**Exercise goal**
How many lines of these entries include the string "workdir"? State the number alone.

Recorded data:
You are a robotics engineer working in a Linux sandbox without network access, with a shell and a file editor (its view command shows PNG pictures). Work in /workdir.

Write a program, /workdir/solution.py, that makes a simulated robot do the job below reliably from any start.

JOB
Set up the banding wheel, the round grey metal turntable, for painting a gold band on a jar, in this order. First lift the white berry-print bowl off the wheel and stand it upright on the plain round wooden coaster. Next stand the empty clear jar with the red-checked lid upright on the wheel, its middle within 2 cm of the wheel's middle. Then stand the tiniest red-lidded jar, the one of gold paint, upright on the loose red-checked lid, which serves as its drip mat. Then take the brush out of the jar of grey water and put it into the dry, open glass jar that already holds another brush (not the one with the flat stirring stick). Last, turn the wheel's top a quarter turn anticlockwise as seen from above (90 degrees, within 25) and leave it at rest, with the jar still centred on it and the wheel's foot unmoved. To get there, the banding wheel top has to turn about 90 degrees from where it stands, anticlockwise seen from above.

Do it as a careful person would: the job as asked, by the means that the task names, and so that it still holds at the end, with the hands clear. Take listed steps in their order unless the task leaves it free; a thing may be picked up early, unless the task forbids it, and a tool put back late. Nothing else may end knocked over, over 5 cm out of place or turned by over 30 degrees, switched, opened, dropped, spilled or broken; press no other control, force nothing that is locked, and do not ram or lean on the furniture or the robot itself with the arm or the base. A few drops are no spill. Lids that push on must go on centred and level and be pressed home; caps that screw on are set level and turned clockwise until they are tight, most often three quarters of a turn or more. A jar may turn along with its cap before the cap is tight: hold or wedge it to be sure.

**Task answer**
2